Saturday 21 August 2010

Sue - Life-Changing Event

“My hair, no, oh no not my hair!”

Jeanette wakes up in a sweaty panic. She can cope with the rest of the drama around chemotherapy, but losing her hair was beyond the bounds of acceptable.

She rings Mary.

“I can’t go bald. I’d have a terrible egg shaped bare head, sticky out ears, such pronounced cheek bones that I’d look like I’ve starved myself and I’d be so cold. Mary what am I going to do?”

“I’m on my way around. We’ll create something, don’t worry”

The two girls huddle around the coffee table. Mary has a glass of red wine, Jeanette a steaming mug of cocoa.

“Right” says Mary. “First things first. How long, or how many chemo sessions, before your hair starts to fall out?”

“Oh Mary. I’ll look so terrible. Just look” and she pulls her long blond hair back from her face and severely smooths down the top.

“Ok, a wig it is. That’s easy. Would you like a real one, one with real hair, or can you handle one of those shiny synthetic ones?” “Or, we could scrap the wig idea and get absolutely carried away with a hat. Not just one hat, but a hat for every outfit. Can you imagine a floppy pink hat for parading around Bondi, a pull down over your ears 1920 style one for wearing to work. A black one would go with a few of your suits. Then you could go for a bright orange or wicked pink for party time.”

Jeanette manages a little grin.

“And we could play up even more with earrings. You know, long dangly ones to go with the floppy hat or colourful little studs for work”.

“Jeanette, I know this is a real challenge but we could make it into some fun”.

Now Jeanette gets into the action.

“Let’s go shopping Mary. There’s no better therapy than a bit of retail. I need some warm gear especially for casual wear, you know, a fleecy lined trackie, some red ugg boots and matching pom pom hat.”

She bursts out laughing. “I think Santa earrings would look great with that even though it’s not Christmas”

Now it’s Mary’s turn.

“Well I want a long dress for next year’s Darwin Cup Ball. Can you imagine, for such a way out, isolated place, Darwin has more formal events than the rest of Australia.” “I want something interesting and funky, but I will have to wear it more than once. What colour shall I go for?”

“I’d love to see you in something bright. For God’s sake don’t do any more black. You keep buying black and it washes you out and is so severe. How about purple? Or rust?”

“Wanna go shopping now Jeanette? We’ve got a couple of hours before they close at Bondi”
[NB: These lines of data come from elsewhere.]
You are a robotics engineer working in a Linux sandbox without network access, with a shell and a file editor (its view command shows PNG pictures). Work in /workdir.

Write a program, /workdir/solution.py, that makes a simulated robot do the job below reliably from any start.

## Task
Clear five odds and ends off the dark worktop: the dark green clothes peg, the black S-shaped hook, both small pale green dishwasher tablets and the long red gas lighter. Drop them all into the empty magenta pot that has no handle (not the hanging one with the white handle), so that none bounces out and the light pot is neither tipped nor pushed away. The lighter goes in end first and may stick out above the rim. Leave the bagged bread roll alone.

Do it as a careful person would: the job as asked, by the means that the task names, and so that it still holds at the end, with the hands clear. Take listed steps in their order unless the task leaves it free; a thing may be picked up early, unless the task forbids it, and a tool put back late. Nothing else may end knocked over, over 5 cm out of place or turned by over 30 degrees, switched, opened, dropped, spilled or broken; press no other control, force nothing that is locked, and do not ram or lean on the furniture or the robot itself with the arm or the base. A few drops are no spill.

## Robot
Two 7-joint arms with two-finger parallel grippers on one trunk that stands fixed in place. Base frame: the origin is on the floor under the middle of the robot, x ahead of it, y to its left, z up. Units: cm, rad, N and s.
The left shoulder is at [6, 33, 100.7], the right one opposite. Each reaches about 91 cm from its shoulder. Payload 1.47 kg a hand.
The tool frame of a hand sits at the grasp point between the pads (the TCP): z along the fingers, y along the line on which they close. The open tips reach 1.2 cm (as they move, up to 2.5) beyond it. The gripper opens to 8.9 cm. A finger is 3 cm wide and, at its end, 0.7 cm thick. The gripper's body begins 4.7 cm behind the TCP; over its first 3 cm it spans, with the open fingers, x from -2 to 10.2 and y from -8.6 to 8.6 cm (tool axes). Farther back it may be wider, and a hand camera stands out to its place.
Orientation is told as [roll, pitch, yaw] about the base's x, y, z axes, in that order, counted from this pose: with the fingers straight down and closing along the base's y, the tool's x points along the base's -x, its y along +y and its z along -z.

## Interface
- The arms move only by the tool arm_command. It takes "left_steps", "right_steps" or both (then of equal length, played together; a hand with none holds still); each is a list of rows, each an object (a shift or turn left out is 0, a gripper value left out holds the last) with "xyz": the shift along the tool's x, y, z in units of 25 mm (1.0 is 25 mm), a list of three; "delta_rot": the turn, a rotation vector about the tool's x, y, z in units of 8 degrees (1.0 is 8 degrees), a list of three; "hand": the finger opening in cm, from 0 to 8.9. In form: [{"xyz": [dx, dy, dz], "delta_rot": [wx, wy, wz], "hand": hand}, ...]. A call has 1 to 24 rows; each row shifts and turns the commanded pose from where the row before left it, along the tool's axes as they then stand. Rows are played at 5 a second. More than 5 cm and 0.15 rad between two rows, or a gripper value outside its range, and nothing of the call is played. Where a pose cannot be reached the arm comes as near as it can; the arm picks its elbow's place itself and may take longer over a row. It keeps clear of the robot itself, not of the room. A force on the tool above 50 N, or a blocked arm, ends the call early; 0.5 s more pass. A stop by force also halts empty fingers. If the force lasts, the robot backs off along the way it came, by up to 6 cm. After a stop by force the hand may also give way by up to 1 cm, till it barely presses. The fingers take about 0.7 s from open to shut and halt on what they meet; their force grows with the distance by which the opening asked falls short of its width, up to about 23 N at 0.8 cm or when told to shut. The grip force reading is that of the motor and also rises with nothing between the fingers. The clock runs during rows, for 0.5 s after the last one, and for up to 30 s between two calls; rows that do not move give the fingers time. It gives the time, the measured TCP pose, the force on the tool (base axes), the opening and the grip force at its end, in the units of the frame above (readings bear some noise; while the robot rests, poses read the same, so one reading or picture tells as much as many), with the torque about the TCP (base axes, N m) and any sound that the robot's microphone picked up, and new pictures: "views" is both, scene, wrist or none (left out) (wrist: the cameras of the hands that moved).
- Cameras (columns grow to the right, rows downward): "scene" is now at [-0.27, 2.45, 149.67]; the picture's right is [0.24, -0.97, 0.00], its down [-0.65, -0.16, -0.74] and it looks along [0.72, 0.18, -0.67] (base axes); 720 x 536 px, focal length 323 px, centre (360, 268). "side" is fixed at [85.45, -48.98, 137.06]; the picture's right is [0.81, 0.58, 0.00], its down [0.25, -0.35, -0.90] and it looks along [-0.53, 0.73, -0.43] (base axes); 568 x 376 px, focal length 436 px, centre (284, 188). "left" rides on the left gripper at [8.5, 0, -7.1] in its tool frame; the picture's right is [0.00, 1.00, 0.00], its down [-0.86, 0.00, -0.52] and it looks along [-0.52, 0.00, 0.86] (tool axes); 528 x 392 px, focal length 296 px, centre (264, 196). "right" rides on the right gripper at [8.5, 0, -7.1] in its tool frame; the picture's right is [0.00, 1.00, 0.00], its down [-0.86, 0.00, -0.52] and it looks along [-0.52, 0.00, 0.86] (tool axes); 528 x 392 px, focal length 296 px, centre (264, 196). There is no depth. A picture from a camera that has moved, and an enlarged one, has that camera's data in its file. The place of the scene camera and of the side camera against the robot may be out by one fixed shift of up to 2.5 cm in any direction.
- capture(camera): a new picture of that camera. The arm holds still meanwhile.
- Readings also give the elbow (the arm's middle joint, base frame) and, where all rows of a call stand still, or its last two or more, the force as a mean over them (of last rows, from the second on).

The two girls bundle themselves into Mary’s Suzuki. The roof is down and the air warm. Mary pulls an old cloche hat down over her short hair. Jeanette drags her hair back into a pony tail then plonks a sou’wester, a yellow shiny one, on top. They look at each other, they both cuddle to look at themselves in the rear vision mirror. They start giggling. And giggling. And giggling. In hoots of laughter they troll up the road.

5 comments:

Scriveners said...

Sue

You have created the chatter which is great as I can hear the two talking. Somehow, I did not get it that life was changing. Seemed to go on as before. May be this was your point!!!

Gordon

Scriveners said...

Kerry says:
what a fun piece, Sue. And you didn't think you could come up with a life-changing event! Losing one's hair as a result of chemotherapy is such a traumatic thing but it is generally down-played. Good for you for highlighting it. And it is such a light-hearted take on the crisis.
I got a bit confused with who was saying what at times and wondered if you could put in more 'Jeanette says' type things. A little hiatus like that can be an opportunity to give the reader a sense of the flavour of the conversation too if you add remarks like 'Jeanette says, drawing her hand across her skirt' or whatever.

Unknown said...

A really enjoyable read, Sue. Your dialogue had me right there with the girls, struggling with an awful challenge. Losing one's hair is a terrifying thing (I contemplated getting the shave once, for 2 1/2 seconds) but in the context of battling for one's life, it's even more poignant.

I saw the event as life-altering. Jeanette gets past something important to the whole way she lives her life for the next many months.

I would suggest having the story start with the girls together in Jeannette's living room. You can do the sweaty wake-up as back story. ("Oh, Mary, I was in such a panic when I woke up this morning...")

You do girls-connecting so beautifully :-)

Scriveners said...

Hi Sue

As usual your story trips along at a nice pace as the girls chatter away about the hair issue and possible solutions. I didn't feel quite the drama I would imagine in such circumstances. Seemed quite a light hearted conversation despite the seriousness of the problem. Again you create lovely colourful visuals in your descriptions of the characters and their conversation.

Peta

Rick said...

Nice little story Sue. I love how Jeanette transformed from someone completely overwhelmed with the enormity of her cancer and the consequences all through the power of communication. Really a double life-changing event.

Loved the girly conversations and the power of shopping in the life of the fair sex.